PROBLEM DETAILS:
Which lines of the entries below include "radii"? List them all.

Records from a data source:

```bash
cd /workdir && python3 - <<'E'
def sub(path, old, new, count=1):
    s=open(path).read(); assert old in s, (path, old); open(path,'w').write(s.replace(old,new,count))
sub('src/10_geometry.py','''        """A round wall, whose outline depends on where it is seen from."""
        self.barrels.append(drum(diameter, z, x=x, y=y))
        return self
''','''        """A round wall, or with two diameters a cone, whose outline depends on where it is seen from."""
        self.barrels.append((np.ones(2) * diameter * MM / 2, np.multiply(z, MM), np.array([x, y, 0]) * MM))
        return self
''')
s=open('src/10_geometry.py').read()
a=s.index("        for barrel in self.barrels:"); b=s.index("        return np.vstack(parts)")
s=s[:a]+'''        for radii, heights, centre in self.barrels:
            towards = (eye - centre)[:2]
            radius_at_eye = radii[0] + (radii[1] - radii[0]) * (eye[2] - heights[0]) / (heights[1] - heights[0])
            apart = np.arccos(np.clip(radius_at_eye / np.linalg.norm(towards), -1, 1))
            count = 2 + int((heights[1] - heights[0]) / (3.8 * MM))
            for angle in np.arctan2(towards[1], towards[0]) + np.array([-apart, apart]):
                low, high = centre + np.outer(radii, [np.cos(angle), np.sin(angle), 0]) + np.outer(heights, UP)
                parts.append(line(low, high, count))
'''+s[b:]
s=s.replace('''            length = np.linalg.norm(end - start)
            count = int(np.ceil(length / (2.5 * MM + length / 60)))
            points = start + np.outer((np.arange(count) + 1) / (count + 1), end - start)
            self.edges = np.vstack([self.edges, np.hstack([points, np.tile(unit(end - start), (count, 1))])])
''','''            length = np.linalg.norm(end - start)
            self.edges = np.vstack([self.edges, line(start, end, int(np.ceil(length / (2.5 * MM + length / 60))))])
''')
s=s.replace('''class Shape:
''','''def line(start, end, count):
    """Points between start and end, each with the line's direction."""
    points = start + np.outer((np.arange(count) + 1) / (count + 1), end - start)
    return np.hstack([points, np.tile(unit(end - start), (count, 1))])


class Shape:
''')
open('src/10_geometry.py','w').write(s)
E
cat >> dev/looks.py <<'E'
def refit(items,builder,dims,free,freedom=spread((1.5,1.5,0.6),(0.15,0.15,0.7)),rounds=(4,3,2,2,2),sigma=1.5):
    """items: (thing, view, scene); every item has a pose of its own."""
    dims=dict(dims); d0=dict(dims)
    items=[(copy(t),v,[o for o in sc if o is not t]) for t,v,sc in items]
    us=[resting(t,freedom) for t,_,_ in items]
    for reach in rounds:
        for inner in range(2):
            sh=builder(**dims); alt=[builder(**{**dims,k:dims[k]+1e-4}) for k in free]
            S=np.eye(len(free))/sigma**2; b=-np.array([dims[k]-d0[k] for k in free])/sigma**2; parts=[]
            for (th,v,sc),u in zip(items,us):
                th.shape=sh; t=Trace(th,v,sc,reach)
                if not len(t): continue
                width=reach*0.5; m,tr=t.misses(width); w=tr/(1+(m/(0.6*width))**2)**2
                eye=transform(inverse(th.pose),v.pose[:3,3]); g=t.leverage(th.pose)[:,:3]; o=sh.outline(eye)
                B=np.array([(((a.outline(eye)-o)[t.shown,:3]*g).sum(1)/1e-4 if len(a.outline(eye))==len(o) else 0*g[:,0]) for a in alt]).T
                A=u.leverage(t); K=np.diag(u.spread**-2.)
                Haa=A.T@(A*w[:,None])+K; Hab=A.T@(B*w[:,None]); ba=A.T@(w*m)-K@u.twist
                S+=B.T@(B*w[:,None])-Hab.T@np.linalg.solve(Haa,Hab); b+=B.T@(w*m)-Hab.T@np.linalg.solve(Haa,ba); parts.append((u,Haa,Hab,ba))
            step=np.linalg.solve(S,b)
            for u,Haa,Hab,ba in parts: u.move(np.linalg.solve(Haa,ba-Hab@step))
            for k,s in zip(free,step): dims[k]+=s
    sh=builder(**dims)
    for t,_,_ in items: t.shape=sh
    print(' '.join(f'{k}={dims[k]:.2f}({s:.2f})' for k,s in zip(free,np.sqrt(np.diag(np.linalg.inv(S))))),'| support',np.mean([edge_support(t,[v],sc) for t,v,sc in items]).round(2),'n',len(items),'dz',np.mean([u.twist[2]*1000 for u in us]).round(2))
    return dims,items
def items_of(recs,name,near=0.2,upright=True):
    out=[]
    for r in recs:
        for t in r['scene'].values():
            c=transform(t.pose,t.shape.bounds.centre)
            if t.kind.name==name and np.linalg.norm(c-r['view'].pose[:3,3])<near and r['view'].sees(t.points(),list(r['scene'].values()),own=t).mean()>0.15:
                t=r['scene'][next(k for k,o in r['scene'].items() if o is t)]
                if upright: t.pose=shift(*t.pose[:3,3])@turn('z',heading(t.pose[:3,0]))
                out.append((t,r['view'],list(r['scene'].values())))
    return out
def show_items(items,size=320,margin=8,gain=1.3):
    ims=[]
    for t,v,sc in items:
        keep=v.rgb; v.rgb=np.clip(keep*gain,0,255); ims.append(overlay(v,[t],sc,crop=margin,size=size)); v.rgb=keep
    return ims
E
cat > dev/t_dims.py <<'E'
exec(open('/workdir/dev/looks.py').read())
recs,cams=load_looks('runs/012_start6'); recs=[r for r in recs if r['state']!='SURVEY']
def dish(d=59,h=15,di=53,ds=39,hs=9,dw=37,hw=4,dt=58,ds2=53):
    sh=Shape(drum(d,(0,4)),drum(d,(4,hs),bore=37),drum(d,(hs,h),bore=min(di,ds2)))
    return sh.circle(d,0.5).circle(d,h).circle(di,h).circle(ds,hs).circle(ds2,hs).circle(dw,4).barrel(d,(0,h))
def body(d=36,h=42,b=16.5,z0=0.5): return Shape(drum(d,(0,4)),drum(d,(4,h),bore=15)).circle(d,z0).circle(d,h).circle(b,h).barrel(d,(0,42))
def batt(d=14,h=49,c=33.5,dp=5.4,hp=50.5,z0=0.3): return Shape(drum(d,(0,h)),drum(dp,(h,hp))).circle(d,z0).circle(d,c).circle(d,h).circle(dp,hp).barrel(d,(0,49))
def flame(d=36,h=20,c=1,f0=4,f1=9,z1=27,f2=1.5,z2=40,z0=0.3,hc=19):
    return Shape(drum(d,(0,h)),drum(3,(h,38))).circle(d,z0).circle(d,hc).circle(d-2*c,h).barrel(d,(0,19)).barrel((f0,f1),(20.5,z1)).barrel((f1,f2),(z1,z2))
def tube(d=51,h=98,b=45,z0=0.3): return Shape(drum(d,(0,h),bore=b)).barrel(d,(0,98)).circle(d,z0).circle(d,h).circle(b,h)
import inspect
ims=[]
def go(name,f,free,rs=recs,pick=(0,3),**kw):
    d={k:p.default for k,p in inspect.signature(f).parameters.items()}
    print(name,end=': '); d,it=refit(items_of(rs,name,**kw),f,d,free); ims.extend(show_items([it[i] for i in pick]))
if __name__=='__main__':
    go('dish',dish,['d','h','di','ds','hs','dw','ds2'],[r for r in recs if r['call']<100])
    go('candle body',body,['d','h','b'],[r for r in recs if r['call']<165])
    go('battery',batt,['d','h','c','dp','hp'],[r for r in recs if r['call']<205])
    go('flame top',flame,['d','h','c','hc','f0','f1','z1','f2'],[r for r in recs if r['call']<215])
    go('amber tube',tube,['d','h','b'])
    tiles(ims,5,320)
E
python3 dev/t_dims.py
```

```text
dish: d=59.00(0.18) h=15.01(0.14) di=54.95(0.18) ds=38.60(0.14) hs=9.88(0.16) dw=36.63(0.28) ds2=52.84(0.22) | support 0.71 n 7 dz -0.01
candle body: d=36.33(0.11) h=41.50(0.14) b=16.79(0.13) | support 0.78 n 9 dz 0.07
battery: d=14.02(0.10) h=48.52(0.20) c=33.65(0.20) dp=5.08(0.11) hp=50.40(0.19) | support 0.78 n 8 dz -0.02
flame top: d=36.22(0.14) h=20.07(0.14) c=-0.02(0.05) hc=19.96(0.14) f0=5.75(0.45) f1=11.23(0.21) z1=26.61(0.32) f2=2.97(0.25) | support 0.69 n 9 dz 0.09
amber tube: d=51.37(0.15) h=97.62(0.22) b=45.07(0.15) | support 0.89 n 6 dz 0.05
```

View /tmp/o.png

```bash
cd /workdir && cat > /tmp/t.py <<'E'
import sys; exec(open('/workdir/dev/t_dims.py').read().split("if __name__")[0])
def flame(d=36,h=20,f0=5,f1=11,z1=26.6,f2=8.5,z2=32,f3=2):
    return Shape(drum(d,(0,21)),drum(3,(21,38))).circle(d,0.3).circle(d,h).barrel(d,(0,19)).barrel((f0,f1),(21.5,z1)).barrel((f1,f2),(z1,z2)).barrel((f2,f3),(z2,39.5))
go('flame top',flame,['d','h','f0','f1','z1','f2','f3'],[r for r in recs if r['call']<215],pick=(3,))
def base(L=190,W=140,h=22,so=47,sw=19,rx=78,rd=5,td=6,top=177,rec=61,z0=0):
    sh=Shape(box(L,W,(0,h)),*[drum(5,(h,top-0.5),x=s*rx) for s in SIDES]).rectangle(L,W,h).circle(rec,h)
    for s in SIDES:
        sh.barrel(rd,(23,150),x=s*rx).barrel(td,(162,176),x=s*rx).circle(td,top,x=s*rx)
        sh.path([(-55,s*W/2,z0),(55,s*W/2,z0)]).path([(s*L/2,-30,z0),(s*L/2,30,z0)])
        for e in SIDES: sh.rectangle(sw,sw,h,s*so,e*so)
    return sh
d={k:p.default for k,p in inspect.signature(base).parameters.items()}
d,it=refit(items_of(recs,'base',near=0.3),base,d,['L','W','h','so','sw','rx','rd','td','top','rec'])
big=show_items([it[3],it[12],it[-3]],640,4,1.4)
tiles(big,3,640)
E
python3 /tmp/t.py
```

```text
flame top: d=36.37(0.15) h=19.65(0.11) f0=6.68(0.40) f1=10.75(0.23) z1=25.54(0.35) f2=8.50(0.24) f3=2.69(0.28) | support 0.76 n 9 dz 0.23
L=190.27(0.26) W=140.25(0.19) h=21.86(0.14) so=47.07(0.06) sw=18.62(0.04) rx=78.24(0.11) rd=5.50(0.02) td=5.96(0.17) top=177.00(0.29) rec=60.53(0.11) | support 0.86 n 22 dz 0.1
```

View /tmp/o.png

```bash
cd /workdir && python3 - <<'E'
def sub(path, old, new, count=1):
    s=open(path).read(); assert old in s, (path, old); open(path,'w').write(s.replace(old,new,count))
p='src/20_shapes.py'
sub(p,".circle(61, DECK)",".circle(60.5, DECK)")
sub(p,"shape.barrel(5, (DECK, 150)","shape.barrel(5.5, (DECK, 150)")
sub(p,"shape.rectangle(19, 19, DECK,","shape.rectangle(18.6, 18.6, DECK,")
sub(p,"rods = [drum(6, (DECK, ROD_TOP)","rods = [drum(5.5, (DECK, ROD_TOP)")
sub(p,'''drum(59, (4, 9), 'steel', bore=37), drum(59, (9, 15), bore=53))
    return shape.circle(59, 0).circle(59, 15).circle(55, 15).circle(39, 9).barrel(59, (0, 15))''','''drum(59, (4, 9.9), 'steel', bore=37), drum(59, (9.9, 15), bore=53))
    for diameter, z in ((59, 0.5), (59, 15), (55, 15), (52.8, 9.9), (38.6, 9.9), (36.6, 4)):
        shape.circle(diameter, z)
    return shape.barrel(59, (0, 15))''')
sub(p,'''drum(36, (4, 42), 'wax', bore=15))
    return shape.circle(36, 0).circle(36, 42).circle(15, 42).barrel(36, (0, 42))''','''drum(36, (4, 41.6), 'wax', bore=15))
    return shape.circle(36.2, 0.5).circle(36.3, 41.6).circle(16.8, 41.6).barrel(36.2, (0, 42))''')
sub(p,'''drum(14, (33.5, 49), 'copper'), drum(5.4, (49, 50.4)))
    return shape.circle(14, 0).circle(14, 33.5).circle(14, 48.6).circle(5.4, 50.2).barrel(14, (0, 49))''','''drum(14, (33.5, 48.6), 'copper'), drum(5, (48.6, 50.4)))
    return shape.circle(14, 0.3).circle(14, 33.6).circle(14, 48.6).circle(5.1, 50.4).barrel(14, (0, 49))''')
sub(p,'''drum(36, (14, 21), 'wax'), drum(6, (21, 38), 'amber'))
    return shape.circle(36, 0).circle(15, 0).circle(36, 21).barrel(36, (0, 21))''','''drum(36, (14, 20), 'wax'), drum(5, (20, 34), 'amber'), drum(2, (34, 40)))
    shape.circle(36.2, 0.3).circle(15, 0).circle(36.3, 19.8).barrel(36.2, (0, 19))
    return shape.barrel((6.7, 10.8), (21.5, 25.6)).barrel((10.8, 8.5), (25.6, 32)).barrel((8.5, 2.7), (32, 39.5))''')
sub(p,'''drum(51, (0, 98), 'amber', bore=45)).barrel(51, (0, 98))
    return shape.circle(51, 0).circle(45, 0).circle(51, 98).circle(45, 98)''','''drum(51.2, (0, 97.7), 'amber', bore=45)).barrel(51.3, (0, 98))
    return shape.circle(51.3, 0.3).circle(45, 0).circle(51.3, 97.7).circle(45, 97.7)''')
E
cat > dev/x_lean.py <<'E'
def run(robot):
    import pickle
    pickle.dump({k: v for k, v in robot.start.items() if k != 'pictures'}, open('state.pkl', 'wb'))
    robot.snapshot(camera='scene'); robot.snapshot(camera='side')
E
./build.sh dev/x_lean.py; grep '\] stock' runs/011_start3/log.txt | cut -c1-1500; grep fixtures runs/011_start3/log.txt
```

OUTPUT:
s=s[:a]+'''        for radii, heights, centre in self.barrels:
            radius_at_eye = radii[0] + (radii[1] - radii[0]) * (eye[2] - heights[0]) / (heights[1] - heights[0])
                low, high = centre + np.outer(radii, [np.cos(angle), np.sin(angle), 0]) + np.outer(heights, UP)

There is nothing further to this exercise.